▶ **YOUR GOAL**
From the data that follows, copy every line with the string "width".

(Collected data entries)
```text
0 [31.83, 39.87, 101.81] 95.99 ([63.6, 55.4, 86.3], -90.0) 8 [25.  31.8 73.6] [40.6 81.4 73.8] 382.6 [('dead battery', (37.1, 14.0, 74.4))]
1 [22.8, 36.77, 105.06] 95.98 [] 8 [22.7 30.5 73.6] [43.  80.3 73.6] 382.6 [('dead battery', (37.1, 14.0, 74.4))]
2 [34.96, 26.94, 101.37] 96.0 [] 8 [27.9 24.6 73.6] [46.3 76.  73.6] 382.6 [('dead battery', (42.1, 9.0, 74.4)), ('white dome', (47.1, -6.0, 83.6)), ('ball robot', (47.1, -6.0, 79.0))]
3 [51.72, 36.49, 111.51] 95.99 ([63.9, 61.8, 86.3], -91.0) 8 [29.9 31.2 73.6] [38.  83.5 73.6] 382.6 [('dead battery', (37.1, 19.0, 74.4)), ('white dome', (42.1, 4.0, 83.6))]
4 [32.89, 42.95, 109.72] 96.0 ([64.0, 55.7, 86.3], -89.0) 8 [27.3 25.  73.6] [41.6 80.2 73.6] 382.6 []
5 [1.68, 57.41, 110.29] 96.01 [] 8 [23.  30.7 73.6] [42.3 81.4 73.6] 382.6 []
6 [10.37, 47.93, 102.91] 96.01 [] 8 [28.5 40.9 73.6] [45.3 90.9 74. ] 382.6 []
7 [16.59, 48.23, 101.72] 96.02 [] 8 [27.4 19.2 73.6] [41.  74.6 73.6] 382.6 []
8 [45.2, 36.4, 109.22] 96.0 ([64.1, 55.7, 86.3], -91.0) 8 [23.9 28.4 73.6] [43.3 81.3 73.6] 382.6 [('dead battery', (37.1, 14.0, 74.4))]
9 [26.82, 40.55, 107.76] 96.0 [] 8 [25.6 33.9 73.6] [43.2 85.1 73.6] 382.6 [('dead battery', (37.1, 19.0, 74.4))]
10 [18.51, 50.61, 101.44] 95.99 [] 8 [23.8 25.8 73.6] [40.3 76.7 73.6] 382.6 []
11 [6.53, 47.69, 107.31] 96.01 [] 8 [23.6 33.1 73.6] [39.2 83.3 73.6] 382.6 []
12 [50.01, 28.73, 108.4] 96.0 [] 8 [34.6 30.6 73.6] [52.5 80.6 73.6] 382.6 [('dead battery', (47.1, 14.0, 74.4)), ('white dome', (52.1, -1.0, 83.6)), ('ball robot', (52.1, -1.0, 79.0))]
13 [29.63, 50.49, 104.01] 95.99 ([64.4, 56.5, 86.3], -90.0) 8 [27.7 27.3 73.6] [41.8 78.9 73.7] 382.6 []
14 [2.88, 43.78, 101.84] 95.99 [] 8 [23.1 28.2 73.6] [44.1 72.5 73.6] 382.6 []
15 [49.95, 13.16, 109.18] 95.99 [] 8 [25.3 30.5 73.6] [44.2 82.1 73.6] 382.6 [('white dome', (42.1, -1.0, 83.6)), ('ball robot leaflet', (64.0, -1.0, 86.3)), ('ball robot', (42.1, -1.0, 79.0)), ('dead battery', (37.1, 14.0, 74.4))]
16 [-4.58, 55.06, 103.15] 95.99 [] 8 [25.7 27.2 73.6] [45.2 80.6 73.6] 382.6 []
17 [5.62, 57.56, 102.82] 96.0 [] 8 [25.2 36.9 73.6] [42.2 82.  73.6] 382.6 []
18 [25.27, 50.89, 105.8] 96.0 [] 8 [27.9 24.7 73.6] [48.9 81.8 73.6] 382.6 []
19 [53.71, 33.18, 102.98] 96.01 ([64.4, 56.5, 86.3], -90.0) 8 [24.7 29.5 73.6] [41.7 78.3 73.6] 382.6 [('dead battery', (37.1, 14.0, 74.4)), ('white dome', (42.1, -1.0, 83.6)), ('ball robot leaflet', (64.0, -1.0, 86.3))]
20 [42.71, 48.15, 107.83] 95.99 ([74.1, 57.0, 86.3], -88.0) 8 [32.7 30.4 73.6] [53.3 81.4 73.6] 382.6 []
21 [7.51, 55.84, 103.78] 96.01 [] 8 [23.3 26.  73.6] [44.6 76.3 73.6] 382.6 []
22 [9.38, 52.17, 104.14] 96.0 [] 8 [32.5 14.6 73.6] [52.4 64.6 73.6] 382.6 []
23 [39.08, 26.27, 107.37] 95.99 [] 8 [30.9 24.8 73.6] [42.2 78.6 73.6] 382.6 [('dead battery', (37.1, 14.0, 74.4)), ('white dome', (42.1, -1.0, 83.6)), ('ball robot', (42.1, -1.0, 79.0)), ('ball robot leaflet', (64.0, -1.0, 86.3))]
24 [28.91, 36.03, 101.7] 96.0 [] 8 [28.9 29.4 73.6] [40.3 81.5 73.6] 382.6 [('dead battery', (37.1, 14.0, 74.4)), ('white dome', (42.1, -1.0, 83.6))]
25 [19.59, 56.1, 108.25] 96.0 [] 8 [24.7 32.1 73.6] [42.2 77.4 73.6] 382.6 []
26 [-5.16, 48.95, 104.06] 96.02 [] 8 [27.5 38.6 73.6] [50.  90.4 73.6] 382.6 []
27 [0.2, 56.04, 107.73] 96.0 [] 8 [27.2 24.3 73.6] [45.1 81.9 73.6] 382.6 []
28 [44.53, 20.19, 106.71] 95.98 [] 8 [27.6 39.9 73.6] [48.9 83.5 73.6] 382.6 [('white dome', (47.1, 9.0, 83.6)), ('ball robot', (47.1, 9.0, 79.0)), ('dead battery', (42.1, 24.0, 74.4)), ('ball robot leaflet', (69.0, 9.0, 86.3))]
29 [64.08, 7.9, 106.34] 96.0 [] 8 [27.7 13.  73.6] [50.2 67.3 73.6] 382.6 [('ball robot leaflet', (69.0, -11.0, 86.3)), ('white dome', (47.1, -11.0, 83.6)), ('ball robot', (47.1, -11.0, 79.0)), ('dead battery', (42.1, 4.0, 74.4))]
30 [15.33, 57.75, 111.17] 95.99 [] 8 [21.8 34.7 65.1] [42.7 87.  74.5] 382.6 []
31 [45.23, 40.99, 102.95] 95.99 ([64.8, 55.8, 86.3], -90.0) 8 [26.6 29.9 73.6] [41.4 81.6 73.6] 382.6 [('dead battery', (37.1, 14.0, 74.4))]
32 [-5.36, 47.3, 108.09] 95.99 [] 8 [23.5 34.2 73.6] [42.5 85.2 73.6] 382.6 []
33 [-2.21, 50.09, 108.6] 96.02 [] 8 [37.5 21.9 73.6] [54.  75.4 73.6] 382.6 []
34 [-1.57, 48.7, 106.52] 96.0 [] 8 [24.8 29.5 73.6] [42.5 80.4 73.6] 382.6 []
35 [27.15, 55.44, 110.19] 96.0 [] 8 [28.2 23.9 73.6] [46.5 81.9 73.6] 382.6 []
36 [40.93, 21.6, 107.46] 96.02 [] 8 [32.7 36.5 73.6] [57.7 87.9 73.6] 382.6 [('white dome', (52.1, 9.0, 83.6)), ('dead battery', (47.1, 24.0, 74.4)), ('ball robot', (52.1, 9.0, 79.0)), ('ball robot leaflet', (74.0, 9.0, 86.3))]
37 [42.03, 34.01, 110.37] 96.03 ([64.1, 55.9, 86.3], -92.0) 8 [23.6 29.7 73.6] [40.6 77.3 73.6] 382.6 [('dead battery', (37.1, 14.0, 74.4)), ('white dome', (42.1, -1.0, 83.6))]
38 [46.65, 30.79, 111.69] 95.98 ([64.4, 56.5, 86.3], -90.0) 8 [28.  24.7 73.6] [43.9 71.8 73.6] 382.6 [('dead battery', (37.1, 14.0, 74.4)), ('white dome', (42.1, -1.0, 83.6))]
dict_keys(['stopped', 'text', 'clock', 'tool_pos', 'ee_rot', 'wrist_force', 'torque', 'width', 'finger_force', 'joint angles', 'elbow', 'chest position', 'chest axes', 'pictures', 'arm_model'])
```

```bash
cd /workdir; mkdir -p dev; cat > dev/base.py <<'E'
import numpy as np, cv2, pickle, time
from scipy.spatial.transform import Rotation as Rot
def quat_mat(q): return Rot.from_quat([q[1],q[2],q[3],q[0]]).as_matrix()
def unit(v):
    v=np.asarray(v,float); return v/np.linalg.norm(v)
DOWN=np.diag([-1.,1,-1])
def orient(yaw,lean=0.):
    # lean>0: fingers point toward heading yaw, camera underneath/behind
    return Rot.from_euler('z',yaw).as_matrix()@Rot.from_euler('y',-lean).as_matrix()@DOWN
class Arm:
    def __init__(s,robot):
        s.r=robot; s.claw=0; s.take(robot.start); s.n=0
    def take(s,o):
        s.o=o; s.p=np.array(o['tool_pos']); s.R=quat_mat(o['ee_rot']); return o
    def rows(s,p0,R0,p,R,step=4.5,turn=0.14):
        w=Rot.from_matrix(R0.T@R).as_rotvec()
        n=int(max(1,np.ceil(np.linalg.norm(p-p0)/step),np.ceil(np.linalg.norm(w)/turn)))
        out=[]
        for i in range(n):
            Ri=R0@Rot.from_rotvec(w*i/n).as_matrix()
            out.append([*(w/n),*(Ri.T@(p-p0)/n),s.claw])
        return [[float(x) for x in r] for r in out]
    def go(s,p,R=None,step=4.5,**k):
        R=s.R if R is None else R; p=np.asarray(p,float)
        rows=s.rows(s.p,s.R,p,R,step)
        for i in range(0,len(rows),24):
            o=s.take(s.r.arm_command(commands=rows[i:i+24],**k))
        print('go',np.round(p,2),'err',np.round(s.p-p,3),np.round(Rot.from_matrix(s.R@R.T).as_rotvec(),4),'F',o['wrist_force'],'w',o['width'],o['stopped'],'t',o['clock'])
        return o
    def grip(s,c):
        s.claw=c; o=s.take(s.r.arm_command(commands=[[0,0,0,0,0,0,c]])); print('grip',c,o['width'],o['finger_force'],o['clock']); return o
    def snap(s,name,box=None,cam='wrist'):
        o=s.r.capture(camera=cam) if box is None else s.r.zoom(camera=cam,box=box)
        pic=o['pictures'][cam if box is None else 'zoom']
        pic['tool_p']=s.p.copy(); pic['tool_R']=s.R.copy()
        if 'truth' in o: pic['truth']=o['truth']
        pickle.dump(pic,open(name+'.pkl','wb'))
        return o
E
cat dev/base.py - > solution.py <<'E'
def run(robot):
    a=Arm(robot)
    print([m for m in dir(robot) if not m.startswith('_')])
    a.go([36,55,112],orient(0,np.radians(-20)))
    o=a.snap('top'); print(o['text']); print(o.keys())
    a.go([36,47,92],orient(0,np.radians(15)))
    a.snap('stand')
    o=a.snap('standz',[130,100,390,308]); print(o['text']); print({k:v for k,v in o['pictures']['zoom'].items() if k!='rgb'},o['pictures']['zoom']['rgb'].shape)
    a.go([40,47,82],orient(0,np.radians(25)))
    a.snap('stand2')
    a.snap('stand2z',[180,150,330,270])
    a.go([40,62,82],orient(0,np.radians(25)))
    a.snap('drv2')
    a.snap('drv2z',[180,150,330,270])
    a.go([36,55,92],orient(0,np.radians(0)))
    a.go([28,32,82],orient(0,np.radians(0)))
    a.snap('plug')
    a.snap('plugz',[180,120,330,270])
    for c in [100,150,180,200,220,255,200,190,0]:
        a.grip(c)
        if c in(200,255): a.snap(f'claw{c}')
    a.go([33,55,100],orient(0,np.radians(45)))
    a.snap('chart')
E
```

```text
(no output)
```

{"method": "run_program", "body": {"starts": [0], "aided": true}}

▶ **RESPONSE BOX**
dict_keys(['stopped', 'text', 'clock', 'tool_pos', 'ee_rot', 'wrist_force', 'torque', 'width', 'finger_force', 'joint angles', 'elbow', 'chest position', 'chest axes', 'pictures', 'arm_model'])
        print('go',np.round(p,2),'err',np.round(s.p-p,3),np.round(Rot.from_matrix(s.R@R.T).as_rotvec(),4),'F',o['wrist_force'],'w',o['width'],o['stopped'],'t',o['clock'])
        s.claw=c; o=s.take(s.r.arm_command(commands=[[0,0,0,0,0,0,c]])); print('grip',c,o['width'],o['finger_force'],o['clock']); return o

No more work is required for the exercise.